Oestomorpha

Scientific classification
- Domain: Eukaryota
- Kingdom: Animalia
- Phylum: Arthropoda
- Class: Insecta
- Order: Lepidoptera
- Family: Gelechiidae
- Tribe: Chelariini
- Genus: Oestomorpha Walsingham, 1911
- Species: O. alloea
- Binomial name: Oestomorpha alloea Walsingham, 1911

= Oestomorpha =

- Authority: Walsingham, 1911
- Parent authority: Walsingham, 1911

Genus of moths

Oestomorpha is a genus of moth in the family Gelechiidae. It contains only one species, Oestomorpha alloea, which is found in Mexico.

The wingspan is about 28 mm. The forewings are dirty white, suffused and sprinkled with greyish fuscous accompanied by broken lines of blackish scales. There is a narrow, greyish fuscous, costal length-streak on the rather less sprinkled costal portion of the wing, commencing at about one-third, interrupted by the white ground-colour near its base, and then continued along the costa to a little beyond the middle, a few blackish scales along its lower edge, while on the cell, below it, are two rather paler fuscous length-spots placed obliquely beyond and corresponding to its separate parts in length and position.

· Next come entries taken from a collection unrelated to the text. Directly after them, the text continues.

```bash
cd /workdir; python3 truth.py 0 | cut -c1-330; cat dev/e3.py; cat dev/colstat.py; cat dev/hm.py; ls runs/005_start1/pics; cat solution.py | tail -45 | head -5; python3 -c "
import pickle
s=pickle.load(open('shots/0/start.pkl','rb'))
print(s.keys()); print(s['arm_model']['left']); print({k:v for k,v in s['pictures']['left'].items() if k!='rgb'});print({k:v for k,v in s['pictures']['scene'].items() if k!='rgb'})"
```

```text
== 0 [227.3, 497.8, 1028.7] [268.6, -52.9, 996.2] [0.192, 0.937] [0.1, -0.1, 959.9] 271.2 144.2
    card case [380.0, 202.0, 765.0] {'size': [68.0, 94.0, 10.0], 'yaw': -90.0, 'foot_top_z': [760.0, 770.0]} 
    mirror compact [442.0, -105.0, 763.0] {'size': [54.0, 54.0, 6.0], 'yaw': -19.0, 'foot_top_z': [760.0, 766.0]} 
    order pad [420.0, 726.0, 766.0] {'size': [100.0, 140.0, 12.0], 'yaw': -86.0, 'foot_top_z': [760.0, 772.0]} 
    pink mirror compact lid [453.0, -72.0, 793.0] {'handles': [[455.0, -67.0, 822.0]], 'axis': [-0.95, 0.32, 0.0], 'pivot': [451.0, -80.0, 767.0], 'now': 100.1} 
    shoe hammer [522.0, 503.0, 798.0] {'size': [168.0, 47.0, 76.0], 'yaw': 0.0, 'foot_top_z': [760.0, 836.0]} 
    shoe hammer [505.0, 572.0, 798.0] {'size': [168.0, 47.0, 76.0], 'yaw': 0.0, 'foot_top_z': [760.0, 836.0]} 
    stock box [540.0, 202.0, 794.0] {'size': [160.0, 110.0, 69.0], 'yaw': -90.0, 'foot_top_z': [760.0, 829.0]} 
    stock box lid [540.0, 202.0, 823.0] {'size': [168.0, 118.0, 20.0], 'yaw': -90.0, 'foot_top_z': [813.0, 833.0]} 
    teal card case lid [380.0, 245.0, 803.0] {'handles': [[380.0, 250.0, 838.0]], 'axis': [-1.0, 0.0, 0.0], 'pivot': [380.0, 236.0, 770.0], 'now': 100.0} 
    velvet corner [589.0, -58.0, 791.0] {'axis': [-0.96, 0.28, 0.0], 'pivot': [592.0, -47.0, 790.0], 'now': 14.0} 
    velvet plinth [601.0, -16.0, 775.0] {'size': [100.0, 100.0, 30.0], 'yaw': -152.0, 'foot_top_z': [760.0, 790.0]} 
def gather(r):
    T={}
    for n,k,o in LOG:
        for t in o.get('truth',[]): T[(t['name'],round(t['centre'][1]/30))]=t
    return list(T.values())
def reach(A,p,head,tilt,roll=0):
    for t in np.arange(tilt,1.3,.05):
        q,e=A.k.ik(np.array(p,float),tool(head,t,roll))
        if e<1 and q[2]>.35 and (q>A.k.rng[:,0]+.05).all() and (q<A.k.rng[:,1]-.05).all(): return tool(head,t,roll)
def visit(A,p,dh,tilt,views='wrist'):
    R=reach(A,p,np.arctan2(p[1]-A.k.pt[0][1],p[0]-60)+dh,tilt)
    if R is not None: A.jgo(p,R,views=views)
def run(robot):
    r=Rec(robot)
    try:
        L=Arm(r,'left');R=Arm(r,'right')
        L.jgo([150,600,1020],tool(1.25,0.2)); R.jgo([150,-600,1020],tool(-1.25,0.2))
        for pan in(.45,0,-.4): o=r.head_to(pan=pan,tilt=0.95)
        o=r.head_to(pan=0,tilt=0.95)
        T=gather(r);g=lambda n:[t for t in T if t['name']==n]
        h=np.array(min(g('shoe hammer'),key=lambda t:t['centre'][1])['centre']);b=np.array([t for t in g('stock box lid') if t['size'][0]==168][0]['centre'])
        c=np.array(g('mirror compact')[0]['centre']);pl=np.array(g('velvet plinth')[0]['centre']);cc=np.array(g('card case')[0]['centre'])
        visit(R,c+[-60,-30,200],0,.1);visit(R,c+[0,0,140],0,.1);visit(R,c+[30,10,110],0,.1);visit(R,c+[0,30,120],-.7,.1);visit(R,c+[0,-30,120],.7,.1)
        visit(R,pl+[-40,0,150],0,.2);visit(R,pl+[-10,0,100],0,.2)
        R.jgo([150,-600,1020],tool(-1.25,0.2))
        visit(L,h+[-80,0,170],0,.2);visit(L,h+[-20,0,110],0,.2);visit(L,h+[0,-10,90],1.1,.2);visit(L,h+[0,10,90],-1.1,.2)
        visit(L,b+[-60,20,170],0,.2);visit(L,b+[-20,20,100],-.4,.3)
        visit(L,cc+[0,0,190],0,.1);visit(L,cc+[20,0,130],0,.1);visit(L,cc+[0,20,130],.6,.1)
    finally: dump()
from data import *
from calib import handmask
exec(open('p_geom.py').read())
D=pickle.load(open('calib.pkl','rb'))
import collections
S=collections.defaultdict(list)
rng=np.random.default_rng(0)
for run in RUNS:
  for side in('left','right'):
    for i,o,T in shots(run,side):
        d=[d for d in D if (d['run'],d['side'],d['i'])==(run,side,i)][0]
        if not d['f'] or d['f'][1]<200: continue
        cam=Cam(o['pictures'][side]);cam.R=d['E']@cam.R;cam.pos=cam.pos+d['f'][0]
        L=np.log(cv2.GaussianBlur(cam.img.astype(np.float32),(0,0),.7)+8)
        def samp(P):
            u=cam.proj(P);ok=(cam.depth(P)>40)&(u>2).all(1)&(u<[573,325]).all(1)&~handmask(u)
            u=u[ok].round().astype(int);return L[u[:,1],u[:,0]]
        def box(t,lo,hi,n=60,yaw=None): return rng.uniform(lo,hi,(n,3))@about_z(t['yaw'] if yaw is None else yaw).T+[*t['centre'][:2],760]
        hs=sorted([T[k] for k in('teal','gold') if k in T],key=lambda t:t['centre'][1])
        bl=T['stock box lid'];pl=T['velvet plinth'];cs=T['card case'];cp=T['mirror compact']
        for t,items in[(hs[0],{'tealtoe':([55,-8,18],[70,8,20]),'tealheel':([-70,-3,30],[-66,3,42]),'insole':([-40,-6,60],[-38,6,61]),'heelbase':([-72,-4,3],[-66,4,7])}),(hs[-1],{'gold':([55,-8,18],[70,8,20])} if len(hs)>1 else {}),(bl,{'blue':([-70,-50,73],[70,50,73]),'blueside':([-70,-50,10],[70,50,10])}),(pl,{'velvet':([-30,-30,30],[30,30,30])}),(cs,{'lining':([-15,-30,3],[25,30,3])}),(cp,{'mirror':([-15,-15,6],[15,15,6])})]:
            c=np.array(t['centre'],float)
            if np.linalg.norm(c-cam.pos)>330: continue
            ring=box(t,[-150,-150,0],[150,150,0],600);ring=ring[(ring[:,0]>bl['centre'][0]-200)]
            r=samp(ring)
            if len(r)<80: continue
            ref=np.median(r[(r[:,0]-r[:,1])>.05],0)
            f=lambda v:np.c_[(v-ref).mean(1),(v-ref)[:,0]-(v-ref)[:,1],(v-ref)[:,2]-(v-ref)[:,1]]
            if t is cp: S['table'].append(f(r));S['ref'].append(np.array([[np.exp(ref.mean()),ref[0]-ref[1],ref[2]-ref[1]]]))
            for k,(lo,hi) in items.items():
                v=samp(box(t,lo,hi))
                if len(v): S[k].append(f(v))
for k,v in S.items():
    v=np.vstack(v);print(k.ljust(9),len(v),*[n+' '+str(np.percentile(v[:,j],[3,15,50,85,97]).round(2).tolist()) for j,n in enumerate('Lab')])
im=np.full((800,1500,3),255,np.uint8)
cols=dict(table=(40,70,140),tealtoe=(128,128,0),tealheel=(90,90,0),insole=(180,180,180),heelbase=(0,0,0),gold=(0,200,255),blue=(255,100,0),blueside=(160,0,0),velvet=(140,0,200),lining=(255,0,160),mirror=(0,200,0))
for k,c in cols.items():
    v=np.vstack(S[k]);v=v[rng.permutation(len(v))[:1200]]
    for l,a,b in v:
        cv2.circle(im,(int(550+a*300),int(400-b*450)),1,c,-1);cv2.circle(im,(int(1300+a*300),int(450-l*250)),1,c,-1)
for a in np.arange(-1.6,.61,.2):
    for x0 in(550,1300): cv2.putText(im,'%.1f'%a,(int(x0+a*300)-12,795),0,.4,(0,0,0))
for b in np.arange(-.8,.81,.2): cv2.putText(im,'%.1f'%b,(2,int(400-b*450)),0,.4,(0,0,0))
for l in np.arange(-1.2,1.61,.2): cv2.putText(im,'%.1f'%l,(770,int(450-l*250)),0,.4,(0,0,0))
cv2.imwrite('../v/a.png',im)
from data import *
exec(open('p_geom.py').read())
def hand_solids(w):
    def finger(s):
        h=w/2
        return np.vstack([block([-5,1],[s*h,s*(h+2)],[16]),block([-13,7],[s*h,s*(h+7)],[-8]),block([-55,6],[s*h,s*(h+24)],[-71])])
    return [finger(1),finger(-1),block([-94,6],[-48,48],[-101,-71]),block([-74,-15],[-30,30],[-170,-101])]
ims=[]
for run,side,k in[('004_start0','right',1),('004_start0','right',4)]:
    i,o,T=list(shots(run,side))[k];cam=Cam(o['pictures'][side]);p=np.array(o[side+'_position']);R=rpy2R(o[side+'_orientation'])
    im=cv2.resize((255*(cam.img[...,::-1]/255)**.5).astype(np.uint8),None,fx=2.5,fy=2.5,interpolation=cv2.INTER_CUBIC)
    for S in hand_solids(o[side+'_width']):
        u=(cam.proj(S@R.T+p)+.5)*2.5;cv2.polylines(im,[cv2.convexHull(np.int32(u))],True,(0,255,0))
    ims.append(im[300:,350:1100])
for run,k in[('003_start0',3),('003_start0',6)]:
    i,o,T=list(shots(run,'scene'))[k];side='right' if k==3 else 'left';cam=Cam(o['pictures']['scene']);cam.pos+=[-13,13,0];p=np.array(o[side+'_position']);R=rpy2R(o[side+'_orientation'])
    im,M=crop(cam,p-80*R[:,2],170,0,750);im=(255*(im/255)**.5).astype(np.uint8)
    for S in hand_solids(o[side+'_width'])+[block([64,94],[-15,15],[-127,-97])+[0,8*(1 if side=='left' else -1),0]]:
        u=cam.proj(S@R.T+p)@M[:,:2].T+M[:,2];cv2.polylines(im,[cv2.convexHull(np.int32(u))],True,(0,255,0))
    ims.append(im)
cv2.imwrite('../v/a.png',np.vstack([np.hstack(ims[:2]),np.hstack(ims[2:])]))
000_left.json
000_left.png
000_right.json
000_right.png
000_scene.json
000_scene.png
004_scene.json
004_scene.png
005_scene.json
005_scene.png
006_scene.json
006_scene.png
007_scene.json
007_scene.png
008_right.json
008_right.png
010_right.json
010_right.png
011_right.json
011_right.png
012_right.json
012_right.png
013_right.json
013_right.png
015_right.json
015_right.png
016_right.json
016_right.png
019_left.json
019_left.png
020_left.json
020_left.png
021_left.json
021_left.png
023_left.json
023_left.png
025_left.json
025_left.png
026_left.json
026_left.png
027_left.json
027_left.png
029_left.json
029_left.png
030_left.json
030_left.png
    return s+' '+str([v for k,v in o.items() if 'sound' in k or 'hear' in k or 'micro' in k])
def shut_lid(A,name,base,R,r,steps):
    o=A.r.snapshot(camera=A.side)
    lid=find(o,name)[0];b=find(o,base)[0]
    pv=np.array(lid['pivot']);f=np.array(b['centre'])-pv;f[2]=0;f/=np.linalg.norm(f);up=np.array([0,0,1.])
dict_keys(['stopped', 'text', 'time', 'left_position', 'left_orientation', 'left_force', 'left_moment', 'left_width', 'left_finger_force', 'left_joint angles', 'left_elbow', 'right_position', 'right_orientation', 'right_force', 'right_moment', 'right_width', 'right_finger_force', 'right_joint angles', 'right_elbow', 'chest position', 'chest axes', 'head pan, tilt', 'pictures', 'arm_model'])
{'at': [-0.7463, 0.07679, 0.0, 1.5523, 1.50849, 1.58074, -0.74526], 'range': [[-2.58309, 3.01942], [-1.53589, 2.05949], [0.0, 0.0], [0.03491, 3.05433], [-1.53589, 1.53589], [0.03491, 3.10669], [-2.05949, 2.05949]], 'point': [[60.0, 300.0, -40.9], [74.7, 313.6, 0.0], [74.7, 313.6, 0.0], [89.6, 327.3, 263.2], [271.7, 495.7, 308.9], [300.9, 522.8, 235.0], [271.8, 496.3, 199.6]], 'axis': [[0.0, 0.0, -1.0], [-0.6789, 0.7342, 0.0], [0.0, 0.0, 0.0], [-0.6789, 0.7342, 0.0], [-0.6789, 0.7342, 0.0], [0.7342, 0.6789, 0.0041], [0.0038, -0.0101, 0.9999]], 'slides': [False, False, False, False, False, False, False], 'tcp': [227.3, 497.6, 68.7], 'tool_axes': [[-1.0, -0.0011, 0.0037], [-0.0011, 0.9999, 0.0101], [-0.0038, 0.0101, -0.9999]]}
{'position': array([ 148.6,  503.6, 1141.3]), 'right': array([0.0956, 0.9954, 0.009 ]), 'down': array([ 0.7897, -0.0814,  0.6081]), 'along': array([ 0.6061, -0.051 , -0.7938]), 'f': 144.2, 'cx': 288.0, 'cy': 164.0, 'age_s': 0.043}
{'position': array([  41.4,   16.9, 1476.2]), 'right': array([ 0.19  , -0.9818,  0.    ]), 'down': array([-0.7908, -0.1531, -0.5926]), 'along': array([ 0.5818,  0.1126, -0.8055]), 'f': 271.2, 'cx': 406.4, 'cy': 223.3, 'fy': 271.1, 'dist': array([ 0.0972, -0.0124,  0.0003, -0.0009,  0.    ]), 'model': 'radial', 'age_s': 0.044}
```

Below these is a broken line of blackish scales which is continued beyond them to the apex and a similar line runs along the fold, and there is a short streak of the same colour on the upper edge of the cell, near the base, and a spot on the fold at one-third, all the intermediate spaces being more or less sprinkled or suffused with pale greyish fuscous. There are about six greyish fuscous shade-spots with a few blackish scales around the apex and termen. The hindwings are greyish brown, the spaces between
the veins slightly inclined to be transparent.